In this environment, it’s entirely possible for an agency to meet or exceed transactional performance metrics while experiencing breakdowns in the system—whether it’s food stamps ending up in the wrong hands, millions of Medicaid dollars channeled to one doctor at multiple addresses, or a child who is seriously injured despite multiple visits by a child welfare agency. And when H/HS systems experience their worst failures where it matters the most, it often becomes obvious that traditional performance indicators do not guarantee meaningful, mission-critical outcomes for the people who rely on these services.
But this all-too-common pattern is beginning to change, thanks to the rapid proliferation of new technologies (AI, for example), the increased adoption of new methods such as human-centered design and behavioral nudges, and the introduction of more sophisticated data analytics.
Taken together, these new capabilities open up new possibilities for redefining H/HS—for moving beyond a strictly transactional business model to one that is also transformational.
What if we could know more about the people served and how the H/HS workforce serves them—and therefore, more about the potential impact of an agency’s work on their lives and their future? What if we could know more about each child’s day-to-day risk for maltreatment? What if we could get real-time reports that prompt a second look at a particular case? What if we could see which doctors’ and clinics’ billing practices seem disproportionately higher than others similarly situated? What if we could see which kinds of food stamp cases are more prone to error, and had a chance to double-check the work on those cases?
What if we could predict which families are more likely to achieve financial independence if a single factor in their lives changes, and predict those factors based on something in a case file or external data about similarly situated families? And what if we could do all this while determining their eligibility, so we would know which services are most likely to help them move forward?
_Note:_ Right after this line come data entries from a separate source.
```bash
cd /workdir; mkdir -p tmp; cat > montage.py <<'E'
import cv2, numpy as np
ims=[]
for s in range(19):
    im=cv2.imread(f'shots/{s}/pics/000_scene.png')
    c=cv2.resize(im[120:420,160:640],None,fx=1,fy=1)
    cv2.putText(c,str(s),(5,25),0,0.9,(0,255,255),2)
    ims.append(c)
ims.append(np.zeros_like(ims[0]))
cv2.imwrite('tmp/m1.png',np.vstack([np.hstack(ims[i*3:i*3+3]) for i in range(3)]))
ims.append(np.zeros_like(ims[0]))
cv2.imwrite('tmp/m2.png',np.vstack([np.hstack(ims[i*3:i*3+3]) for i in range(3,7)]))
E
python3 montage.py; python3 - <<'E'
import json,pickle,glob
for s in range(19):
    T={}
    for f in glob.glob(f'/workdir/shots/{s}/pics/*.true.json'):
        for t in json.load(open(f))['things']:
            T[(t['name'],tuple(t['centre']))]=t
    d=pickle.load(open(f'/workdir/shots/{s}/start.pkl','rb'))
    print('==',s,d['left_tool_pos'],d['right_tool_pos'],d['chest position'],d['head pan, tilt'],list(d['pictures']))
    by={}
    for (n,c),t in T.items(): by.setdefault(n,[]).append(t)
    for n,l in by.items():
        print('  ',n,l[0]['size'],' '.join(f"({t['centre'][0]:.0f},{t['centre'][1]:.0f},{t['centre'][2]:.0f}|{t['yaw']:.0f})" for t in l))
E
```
These kinds of insights, paired with thoughtfully developed and targeted interventions, could help elevate H/HS from the realm of transactional service delivery, allowing agencies to measure the actual impact human services have on the lives of those they serve.
This playbook canvases innovations from across the H/HS ecosystem with an eye toward moving beyond transactional service delivery. The articles in this playbook are intended to help—even inspire—thinking about how a transactional business model can become a transformational one, capable of achieving potentially life-changing outcomes for the individuals and families H/HS programs serve in an efficient and cost-effective way.